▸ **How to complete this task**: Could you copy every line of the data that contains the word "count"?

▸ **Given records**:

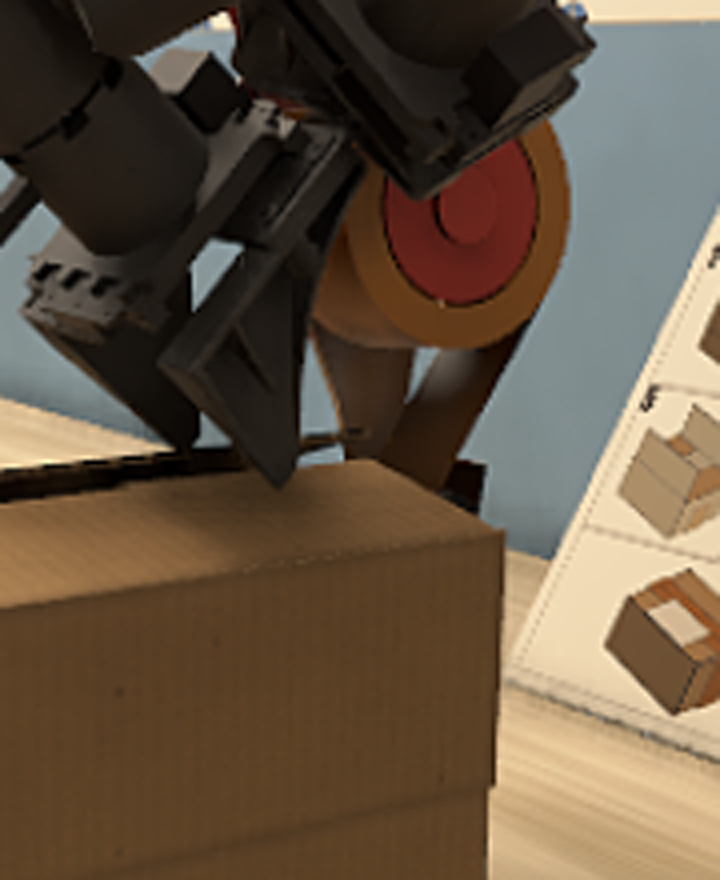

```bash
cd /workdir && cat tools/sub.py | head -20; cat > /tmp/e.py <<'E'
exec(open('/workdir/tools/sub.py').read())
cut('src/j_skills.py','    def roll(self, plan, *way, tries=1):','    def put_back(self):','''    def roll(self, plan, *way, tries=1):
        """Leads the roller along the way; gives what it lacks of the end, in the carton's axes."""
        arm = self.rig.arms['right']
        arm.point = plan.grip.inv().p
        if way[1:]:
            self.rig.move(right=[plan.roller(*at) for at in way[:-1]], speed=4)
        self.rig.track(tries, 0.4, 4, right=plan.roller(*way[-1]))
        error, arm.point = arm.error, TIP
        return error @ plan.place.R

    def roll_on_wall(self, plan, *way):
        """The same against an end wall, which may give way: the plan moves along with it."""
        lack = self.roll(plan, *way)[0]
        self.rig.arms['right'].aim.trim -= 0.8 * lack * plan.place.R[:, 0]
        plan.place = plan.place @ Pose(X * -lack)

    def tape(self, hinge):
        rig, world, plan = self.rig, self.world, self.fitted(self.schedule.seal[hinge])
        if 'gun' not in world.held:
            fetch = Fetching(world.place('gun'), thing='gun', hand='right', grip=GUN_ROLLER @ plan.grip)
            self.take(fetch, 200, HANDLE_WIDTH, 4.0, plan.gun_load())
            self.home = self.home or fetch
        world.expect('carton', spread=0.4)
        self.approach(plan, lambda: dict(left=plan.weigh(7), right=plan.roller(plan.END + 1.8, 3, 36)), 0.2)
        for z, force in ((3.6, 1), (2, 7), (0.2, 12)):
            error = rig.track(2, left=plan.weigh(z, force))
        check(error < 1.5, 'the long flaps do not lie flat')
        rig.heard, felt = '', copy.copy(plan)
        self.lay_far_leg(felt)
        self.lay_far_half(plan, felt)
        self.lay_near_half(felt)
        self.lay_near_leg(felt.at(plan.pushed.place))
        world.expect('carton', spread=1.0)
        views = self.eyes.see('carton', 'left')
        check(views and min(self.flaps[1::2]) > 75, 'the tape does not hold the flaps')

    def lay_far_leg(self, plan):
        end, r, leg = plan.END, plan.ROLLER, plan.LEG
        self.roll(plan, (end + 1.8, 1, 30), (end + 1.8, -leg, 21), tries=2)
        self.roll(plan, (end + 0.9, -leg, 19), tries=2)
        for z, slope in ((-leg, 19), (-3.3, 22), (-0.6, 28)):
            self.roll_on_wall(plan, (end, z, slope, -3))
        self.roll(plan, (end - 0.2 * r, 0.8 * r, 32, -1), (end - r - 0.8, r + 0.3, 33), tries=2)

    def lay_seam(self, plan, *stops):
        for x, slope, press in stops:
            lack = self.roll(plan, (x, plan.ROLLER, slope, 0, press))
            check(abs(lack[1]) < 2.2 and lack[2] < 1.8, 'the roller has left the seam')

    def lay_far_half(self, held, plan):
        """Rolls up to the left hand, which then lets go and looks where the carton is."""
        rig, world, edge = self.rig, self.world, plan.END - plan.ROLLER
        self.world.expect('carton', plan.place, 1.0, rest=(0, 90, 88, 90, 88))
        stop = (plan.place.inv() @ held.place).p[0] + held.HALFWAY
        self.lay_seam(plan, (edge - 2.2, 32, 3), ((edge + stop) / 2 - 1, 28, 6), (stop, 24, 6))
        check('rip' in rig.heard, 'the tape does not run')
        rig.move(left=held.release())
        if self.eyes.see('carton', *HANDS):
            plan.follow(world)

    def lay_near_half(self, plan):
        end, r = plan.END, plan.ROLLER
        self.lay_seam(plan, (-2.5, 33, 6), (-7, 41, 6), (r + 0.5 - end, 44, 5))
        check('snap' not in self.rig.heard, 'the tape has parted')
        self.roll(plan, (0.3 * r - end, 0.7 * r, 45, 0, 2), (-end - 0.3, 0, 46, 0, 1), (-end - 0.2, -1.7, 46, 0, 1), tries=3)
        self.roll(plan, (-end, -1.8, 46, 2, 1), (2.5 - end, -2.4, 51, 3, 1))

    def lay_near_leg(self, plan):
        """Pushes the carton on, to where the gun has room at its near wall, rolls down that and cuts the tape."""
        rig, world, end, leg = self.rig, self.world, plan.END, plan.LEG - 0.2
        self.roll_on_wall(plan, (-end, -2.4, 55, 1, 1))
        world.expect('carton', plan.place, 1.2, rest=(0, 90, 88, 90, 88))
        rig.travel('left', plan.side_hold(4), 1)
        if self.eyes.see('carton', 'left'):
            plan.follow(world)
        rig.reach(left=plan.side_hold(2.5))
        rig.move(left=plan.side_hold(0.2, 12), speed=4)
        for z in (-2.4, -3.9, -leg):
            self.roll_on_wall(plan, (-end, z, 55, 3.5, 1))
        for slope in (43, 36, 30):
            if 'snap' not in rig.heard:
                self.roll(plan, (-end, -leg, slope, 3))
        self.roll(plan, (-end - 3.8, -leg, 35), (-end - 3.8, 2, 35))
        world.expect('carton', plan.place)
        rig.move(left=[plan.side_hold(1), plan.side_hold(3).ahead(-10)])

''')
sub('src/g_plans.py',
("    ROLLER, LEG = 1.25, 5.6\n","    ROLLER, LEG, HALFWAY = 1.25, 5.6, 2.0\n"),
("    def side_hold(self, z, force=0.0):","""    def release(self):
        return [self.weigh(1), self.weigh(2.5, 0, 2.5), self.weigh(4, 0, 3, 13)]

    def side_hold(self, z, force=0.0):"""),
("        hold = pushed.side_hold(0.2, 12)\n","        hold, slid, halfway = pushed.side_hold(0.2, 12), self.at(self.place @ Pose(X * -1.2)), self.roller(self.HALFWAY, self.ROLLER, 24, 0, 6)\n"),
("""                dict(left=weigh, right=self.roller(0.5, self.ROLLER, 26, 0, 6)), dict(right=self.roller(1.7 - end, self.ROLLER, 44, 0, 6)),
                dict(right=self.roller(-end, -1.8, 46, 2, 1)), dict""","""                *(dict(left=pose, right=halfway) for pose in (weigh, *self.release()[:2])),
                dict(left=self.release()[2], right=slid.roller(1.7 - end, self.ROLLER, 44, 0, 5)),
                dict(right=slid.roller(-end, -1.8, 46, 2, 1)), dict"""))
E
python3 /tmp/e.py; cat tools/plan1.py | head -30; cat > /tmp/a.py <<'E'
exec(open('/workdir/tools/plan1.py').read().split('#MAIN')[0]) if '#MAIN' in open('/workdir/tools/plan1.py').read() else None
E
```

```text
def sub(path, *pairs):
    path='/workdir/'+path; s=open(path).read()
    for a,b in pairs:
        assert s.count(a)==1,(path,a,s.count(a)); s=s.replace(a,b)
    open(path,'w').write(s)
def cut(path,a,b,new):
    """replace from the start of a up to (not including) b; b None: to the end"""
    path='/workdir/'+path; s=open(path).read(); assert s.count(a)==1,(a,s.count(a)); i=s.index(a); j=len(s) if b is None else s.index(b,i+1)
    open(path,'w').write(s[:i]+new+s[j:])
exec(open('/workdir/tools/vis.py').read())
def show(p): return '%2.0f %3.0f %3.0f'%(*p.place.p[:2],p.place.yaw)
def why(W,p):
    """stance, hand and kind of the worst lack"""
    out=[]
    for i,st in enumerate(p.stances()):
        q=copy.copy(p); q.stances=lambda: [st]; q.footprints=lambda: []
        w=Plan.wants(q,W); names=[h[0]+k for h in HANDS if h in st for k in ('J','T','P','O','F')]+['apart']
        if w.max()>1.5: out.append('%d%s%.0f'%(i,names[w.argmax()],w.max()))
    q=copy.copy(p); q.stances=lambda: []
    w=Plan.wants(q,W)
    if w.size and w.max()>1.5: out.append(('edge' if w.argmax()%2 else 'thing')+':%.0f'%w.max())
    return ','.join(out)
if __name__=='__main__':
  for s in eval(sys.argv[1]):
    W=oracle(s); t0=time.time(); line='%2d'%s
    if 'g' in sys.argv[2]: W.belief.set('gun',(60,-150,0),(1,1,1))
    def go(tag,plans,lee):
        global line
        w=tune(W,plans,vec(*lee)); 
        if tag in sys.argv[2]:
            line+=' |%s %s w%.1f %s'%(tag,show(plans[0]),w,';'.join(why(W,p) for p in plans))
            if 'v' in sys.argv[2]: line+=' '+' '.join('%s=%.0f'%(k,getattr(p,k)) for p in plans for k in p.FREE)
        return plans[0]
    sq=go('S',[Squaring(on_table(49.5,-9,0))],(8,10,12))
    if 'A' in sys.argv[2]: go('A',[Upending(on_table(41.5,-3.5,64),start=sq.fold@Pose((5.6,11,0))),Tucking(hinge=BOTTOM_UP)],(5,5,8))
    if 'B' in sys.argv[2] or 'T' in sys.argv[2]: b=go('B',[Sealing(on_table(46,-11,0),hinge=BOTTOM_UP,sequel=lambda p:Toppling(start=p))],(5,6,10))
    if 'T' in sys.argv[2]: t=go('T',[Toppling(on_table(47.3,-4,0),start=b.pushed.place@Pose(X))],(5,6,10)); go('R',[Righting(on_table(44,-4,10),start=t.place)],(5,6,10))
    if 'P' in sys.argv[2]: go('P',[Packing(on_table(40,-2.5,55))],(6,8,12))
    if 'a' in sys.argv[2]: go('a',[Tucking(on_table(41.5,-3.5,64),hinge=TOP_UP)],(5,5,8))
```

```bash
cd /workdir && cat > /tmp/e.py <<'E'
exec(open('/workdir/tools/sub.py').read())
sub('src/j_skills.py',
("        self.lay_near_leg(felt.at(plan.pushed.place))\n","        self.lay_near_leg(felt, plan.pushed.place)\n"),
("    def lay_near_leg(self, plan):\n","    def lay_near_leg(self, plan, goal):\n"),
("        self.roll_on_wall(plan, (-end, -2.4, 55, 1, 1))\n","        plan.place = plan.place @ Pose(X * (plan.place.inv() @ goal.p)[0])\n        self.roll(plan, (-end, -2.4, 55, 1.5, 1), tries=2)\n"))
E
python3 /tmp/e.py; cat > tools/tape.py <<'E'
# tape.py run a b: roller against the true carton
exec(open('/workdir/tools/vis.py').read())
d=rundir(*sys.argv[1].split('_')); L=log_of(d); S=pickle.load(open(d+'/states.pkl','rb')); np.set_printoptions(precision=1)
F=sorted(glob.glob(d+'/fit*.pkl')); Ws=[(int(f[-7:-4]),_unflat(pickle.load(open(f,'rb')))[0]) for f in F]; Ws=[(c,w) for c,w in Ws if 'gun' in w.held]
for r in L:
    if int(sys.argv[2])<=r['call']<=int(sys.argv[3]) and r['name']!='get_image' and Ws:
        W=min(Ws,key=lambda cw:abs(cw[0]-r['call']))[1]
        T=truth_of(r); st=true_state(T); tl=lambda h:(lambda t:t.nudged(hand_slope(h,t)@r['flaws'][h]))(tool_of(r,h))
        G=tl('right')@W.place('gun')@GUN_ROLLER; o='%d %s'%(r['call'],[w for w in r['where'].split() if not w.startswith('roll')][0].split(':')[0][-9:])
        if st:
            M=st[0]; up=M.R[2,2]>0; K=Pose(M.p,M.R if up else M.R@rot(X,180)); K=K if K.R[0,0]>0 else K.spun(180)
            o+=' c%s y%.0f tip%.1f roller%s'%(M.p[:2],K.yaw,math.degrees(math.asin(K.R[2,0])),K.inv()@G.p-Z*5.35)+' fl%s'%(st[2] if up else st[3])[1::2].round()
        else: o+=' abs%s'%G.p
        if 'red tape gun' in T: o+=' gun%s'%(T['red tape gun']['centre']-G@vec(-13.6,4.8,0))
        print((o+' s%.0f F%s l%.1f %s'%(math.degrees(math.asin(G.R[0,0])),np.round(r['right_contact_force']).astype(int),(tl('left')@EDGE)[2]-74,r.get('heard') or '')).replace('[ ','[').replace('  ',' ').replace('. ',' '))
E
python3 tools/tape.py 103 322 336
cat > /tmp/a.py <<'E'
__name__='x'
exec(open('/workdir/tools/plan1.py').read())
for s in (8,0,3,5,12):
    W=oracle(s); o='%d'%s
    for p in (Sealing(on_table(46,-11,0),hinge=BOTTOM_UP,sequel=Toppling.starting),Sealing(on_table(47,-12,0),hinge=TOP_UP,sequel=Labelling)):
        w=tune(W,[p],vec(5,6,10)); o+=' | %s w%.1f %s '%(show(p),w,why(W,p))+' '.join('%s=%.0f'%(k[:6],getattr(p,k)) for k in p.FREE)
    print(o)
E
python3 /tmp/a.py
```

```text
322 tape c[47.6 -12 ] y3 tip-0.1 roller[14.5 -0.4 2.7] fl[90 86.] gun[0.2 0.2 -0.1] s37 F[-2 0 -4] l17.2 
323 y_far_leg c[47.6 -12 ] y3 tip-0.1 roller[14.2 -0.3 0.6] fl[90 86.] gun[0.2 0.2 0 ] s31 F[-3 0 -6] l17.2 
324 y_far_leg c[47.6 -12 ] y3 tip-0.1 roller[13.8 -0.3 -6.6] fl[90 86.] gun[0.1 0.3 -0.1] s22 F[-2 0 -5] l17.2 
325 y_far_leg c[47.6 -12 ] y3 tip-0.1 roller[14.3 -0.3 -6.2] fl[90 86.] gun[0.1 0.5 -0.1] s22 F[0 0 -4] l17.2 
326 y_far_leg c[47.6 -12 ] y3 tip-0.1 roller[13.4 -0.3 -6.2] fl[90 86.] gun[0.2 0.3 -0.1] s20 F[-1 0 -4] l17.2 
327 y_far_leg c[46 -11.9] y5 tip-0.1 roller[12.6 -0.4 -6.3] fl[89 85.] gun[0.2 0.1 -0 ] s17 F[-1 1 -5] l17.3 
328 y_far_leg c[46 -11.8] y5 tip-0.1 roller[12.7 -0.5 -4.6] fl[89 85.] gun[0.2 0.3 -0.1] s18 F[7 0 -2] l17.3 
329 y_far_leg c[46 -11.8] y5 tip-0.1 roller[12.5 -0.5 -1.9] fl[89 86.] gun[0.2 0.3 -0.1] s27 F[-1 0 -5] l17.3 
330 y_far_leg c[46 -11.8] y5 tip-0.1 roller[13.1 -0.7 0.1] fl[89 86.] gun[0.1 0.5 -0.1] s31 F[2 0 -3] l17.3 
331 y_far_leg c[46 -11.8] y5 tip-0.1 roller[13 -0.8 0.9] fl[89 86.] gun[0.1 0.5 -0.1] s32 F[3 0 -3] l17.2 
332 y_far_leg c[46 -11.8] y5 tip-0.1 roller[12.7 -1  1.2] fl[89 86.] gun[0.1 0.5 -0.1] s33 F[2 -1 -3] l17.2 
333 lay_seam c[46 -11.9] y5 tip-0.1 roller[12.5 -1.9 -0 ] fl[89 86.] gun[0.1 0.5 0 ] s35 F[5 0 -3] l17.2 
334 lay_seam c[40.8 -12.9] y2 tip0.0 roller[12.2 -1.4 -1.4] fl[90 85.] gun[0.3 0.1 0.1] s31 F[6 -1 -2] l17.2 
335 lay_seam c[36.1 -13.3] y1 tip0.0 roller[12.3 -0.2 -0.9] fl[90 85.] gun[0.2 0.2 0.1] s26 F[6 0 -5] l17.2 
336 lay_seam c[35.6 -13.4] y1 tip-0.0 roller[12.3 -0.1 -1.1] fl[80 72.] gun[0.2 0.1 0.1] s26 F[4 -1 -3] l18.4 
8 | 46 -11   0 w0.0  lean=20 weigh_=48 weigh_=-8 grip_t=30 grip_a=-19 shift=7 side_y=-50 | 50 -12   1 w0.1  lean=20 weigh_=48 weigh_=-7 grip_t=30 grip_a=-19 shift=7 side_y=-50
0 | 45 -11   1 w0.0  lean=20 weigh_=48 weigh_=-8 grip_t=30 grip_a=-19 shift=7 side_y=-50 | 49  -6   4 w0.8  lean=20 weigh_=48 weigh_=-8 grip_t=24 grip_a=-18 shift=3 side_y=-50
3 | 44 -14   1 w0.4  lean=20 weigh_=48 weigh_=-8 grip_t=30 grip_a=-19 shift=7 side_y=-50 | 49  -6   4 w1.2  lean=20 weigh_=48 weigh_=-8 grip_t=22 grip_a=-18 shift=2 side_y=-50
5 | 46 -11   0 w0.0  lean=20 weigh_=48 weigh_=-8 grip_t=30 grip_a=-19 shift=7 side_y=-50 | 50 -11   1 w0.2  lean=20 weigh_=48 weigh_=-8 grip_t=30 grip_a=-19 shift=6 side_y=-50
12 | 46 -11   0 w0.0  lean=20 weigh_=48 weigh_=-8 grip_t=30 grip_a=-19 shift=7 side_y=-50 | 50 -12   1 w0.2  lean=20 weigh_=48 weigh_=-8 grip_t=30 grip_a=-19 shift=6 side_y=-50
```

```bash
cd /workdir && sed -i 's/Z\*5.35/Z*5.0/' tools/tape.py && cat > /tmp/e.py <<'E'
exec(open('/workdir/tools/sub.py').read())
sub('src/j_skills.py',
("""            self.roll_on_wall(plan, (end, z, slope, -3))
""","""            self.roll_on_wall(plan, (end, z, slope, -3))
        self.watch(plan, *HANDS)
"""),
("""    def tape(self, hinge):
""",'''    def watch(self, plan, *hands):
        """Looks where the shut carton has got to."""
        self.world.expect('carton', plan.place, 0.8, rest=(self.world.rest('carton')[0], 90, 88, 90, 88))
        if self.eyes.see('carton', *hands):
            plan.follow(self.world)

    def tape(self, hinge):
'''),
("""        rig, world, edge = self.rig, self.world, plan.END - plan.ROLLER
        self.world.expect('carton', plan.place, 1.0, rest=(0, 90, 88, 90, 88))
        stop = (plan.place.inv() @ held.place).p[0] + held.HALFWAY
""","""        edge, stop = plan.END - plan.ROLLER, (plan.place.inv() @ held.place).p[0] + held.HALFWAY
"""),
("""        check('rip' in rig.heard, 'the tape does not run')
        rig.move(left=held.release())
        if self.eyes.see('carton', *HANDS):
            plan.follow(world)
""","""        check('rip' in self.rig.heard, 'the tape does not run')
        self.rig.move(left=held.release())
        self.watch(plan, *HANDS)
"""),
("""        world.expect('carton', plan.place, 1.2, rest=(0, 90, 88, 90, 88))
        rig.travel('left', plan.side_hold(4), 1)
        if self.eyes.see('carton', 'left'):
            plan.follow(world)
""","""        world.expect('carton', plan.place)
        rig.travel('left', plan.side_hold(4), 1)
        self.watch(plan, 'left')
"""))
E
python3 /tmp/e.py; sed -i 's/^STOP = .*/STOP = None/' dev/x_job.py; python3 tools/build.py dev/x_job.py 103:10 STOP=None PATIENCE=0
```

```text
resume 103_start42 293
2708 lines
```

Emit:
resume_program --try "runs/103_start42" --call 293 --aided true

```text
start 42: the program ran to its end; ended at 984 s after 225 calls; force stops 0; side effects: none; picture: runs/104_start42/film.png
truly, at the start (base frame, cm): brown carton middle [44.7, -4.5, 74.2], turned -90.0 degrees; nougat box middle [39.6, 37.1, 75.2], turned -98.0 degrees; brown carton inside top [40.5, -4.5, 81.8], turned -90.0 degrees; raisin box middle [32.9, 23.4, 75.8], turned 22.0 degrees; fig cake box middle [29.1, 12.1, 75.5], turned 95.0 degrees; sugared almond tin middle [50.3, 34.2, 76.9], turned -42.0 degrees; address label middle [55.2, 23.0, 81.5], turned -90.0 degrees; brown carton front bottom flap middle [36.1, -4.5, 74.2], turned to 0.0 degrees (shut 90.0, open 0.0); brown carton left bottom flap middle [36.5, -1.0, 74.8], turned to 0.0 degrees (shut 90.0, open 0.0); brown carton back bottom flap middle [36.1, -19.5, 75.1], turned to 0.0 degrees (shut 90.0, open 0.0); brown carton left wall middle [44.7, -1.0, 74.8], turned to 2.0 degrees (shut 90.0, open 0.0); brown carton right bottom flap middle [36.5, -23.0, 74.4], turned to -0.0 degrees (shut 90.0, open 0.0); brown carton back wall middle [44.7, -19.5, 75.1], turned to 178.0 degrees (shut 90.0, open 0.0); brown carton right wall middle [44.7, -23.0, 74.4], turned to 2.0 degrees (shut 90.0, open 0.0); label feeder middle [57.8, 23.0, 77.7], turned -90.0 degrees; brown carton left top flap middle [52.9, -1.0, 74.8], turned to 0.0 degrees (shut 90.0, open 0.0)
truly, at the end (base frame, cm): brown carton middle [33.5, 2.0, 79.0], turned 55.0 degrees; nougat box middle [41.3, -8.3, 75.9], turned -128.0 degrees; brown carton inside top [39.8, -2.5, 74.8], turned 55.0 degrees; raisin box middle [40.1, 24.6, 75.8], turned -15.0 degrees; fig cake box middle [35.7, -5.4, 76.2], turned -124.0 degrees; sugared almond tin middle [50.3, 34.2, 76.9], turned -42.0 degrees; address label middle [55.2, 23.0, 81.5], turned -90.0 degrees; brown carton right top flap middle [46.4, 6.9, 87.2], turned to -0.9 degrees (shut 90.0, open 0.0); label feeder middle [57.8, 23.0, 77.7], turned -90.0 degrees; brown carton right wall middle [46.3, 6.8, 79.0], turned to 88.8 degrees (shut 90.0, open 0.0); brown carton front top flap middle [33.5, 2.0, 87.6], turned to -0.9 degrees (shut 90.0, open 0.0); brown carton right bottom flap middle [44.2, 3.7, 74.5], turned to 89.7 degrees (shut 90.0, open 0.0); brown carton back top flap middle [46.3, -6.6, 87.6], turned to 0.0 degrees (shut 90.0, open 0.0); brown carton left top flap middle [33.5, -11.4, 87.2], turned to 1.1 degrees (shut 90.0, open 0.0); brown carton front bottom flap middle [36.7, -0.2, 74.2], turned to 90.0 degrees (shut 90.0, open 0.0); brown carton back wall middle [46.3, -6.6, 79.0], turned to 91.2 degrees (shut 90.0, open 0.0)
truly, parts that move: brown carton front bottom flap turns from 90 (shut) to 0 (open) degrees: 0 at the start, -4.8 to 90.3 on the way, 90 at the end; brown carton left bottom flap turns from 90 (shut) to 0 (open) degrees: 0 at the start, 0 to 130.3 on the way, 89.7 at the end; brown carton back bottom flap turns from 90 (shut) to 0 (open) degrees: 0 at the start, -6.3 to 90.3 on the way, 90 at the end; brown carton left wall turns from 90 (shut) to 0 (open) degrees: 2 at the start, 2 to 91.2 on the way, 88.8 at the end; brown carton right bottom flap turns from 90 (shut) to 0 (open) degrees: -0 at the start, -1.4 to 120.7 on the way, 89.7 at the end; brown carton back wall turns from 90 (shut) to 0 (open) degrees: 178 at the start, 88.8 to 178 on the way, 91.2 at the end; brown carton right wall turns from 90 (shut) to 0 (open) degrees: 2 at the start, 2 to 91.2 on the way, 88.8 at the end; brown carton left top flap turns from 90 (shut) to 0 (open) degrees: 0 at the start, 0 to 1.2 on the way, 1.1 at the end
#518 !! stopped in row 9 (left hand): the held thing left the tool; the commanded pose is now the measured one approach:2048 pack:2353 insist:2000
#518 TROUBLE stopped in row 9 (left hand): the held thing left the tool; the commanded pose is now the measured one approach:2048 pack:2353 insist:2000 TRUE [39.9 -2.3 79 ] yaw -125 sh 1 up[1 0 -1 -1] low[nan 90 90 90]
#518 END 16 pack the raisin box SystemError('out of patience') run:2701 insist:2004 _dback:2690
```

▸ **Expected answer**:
        assert s.count(a)==1,(path,a,s.count(a)); s=s.replace(a,b)
    path='/workdir/'+path; s=open(path).read(); assert s.count(a)==1,(a,s.count(a)); i=s.index(a); j=len(s) if b is None else s.index(b,i+1)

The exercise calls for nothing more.